私は‪✕‬‪✕‬を知らないⅡ
「その護衛君が連れて行くんだったらすぐにでもここから出て行っていいよ」


「・・・角谷、鈴原と琉生を連れて戻れる?」


「えっ、そりゃできますけど」


「よかった、ならお願い。皇達の元に戻ったら鈴原を内通者だって引き渡せば分かると思うから。あと琉生をすぐに病院に連れってて」


「な、内通者!?わ、分かりました!」


鈴原の元へ駆け寄るのを確認してからキョウの元へと近寄る。


「話が早くて助かるよ」


「伊達に長い付き合いじゃないからね。

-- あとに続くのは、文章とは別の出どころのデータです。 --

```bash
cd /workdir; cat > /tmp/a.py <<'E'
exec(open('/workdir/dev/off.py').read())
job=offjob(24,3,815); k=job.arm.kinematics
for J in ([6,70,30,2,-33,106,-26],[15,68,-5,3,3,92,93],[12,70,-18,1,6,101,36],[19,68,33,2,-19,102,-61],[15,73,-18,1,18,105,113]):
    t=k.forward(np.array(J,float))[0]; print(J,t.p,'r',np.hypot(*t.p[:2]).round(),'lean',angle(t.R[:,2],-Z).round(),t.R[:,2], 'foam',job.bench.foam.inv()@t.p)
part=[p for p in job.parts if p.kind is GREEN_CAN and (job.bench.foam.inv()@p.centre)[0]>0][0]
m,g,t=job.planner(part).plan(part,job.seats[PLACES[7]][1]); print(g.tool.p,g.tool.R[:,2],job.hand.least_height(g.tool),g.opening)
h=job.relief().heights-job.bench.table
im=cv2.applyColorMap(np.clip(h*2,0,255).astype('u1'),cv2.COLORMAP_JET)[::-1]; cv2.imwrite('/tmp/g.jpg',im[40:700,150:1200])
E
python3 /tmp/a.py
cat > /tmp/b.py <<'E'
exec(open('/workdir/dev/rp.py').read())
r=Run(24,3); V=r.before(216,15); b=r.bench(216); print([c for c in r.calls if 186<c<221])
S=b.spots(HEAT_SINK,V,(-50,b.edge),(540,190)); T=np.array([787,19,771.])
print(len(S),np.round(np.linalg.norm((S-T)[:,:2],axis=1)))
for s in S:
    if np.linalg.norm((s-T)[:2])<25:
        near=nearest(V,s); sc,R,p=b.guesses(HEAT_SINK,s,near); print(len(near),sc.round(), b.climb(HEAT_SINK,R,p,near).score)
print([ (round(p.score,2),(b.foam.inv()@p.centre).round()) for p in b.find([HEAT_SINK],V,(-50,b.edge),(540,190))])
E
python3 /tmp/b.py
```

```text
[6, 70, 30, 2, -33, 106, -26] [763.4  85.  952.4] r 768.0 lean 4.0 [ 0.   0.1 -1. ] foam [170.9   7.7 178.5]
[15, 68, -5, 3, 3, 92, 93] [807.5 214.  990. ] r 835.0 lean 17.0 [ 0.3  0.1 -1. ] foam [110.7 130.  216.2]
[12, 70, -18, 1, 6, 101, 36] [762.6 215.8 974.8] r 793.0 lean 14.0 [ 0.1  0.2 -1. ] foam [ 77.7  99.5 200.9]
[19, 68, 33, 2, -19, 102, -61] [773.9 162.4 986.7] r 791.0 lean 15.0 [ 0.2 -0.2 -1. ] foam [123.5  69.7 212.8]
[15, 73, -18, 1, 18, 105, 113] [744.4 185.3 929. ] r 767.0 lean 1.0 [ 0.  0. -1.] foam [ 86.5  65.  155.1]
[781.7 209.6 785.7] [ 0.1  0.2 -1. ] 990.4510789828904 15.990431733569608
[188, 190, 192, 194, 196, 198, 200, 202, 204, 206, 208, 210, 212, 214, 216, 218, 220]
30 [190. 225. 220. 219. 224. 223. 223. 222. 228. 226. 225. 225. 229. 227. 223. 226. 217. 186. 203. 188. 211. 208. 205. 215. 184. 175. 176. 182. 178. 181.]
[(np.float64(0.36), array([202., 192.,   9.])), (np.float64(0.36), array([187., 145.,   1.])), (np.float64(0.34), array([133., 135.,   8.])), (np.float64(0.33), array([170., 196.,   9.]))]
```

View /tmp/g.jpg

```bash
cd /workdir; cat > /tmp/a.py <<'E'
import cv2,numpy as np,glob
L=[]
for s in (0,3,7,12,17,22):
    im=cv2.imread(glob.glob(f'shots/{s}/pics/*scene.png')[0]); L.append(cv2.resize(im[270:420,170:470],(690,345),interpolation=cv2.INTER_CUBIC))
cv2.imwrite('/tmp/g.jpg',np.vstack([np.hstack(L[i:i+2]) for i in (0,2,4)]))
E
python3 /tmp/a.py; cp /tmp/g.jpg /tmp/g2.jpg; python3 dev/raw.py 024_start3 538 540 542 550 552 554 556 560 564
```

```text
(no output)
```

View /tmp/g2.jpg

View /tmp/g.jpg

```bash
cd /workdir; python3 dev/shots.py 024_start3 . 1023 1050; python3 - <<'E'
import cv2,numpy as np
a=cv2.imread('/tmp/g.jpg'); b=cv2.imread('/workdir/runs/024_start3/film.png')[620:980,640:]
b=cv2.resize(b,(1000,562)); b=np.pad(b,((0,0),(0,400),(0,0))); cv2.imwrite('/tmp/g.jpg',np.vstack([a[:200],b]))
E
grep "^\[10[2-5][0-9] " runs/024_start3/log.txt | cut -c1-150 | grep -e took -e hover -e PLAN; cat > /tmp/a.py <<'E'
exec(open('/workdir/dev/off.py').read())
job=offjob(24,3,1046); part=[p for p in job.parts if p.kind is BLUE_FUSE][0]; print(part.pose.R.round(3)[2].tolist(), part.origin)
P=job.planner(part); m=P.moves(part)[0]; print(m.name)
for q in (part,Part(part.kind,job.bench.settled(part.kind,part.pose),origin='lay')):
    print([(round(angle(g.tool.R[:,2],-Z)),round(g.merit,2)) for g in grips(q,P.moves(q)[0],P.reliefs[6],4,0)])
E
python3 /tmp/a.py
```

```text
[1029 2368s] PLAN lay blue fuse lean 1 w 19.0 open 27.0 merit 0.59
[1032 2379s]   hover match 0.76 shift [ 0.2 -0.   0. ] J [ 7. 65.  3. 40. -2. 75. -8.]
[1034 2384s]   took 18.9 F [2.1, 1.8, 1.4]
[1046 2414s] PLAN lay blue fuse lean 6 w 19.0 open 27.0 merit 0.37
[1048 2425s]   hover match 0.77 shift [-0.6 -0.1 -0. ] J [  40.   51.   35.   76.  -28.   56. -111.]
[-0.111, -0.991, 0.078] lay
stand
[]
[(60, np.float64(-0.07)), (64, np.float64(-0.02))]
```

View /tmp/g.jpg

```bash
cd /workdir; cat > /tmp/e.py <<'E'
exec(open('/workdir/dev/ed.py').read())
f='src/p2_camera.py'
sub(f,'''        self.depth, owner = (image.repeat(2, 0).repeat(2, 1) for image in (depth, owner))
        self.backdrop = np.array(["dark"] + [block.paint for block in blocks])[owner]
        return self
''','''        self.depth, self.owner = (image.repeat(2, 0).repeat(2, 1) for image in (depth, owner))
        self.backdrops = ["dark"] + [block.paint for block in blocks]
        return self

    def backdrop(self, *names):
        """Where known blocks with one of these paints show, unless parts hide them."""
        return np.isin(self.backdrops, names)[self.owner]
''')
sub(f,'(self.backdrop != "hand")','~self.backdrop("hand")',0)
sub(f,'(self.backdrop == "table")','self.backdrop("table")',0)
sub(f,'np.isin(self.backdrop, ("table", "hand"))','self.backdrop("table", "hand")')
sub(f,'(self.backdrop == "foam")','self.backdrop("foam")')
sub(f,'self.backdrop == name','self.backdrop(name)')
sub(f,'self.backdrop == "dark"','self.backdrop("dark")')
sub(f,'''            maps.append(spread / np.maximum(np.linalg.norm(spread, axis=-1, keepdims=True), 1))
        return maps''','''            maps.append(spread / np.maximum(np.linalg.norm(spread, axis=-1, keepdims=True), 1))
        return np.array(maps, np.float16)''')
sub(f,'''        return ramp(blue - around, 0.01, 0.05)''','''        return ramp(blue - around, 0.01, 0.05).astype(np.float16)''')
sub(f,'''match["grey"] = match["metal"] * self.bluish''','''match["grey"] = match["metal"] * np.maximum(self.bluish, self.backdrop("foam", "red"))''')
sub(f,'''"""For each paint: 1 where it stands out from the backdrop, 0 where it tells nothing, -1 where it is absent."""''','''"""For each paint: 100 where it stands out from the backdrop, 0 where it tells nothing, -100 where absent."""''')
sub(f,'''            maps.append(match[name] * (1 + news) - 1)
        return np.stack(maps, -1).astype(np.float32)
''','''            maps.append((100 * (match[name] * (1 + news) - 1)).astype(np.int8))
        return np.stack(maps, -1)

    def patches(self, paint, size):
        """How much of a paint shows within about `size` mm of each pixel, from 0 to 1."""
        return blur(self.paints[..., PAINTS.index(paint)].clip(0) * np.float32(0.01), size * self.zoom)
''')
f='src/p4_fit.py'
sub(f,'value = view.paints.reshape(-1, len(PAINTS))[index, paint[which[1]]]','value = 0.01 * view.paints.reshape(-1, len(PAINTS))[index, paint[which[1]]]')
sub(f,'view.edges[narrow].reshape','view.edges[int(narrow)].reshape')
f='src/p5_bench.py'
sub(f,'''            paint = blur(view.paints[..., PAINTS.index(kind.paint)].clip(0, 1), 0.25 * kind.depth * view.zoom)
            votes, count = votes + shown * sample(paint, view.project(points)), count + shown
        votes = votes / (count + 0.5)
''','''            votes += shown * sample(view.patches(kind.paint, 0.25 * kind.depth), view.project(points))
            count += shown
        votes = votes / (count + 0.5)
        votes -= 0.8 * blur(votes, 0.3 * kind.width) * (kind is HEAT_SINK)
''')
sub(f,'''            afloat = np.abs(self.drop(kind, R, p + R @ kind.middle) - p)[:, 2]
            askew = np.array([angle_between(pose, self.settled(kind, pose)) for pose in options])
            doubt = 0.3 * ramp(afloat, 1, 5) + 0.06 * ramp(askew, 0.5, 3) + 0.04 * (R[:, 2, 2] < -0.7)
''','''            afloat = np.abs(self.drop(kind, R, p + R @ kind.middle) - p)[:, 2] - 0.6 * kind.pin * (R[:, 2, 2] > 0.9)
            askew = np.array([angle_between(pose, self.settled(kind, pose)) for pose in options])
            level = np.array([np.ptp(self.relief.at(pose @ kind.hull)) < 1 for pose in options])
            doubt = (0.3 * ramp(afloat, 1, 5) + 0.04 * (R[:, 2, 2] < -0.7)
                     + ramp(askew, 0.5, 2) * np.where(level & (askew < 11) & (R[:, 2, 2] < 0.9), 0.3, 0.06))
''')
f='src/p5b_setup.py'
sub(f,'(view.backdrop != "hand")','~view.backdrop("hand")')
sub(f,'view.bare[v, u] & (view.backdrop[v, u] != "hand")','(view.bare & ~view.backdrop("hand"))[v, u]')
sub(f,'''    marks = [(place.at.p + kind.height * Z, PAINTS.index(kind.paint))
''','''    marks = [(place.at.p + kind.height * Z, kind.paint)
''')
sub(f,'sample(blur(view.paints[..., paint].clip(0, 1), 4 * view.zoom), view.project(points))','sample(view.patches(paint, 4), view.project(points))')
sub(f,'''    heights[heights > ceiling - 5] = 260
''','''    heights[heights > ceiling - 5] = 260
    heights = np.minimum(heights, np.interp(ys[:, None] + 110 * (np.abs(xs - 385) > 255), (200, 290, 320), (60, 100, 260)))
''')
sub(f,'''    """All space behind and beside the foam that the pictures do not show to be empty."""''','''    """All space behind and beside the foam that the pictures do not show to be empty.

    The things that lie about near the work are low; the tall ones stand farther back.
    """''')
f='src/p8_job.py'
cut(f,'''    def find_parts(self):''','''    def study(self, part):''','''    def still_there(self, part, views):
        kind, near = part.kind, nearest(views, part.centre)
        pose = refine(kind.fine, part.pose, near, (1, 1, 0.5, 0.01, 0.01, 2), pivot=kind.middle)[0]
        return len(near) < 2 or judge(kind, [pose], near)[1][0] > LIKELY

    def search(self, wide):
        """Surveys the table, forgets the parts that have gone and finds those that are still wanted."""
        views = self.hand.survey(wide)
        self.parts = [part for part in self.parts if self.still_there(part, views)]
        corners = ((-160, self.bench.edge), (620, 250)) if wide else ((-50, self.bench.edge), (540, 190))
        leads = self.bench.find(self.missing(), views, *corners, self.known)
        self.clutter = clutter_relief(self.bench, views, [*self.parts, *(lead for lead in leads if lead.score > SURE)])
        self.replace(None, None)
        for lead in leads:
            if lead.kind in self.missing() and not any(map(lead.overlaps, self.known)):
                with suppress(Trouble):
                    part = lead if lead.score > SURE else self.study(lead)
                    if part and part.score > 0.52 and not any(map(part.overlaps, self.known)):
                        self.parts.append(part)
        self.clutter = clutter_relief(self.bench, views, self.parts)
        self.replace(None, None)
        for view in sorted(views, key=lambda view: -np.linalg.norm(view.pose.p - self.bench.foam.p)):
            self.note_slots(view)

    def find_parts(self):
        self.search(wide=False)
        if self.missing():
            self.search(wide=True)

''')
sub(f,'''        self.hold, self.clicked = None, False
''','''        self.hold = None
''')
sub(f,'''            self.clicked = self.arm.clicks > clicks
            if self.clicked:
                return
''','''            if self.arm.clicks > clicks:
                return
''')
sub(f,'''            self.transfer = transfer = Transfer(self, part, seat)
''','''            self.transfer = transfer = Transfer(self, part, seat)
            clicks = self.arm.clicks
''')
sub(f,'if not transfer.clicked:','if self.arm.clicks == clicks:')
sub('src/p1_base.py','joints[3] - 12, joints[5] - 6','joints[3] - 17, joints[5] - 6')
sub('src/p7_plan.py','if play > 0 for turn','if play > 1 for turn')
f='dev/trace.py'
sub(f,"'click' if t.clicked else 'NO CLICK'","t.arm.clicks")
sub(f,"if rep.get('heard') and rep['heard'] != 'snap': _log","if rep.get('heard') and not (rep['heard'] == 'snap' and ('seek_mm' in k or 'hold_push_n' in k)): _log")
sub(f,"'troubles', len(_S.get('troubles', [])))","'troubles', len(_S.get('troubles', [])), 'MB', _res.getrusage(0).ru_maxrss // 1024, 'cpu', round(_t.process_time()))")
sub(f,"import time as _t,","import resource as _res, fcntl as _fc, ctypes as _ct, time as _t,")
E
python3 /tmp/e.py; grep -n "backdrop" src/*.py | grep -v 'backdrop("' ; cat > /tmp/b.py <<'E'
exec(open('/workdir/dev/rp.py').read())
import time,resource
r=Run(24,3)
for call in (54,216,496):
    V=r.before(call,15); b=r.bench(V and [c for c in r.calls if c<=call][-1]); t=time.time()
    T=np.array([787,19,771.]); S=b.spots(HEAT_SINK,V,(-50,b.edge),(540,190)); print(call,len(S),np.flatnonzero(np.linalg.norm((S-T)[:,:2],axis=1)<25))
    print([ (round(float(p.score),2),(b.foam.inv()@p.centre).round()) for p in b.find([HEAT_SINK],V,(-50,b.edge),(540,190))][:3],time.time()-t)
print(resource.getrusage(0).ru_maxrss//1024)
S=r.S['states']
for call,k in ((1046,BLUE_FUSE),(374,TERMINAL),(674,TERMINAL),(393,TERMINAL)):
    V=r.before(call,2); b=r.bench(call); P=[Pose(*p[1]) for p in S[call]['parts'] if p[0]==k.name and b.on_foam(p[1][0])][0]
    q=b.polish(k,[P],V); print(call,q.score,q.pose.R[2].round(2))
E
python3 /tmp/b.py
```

心底不愉快だけど」


「どーかん」


そう、分かるさ。


お前がただでそんな提案をしない事ぐらい。


「琉生も角谷の事は分かる?水嶋の仲間だから安心してついて行ってね」


「う、うん」


「怖い思いさせてごめんね」


「僕は大丈夫だよ。・・・だけどおねーさんは?どうなるの?」


こんな状況に巻き込んだ私でさえも心配してくれる琉生に堪らず笑みが零れる。


「私は大丈夫だから」


この言葉に嘘なんてない。


この先の展開が嫌でも分かろうと私にとっては何ともないのだから。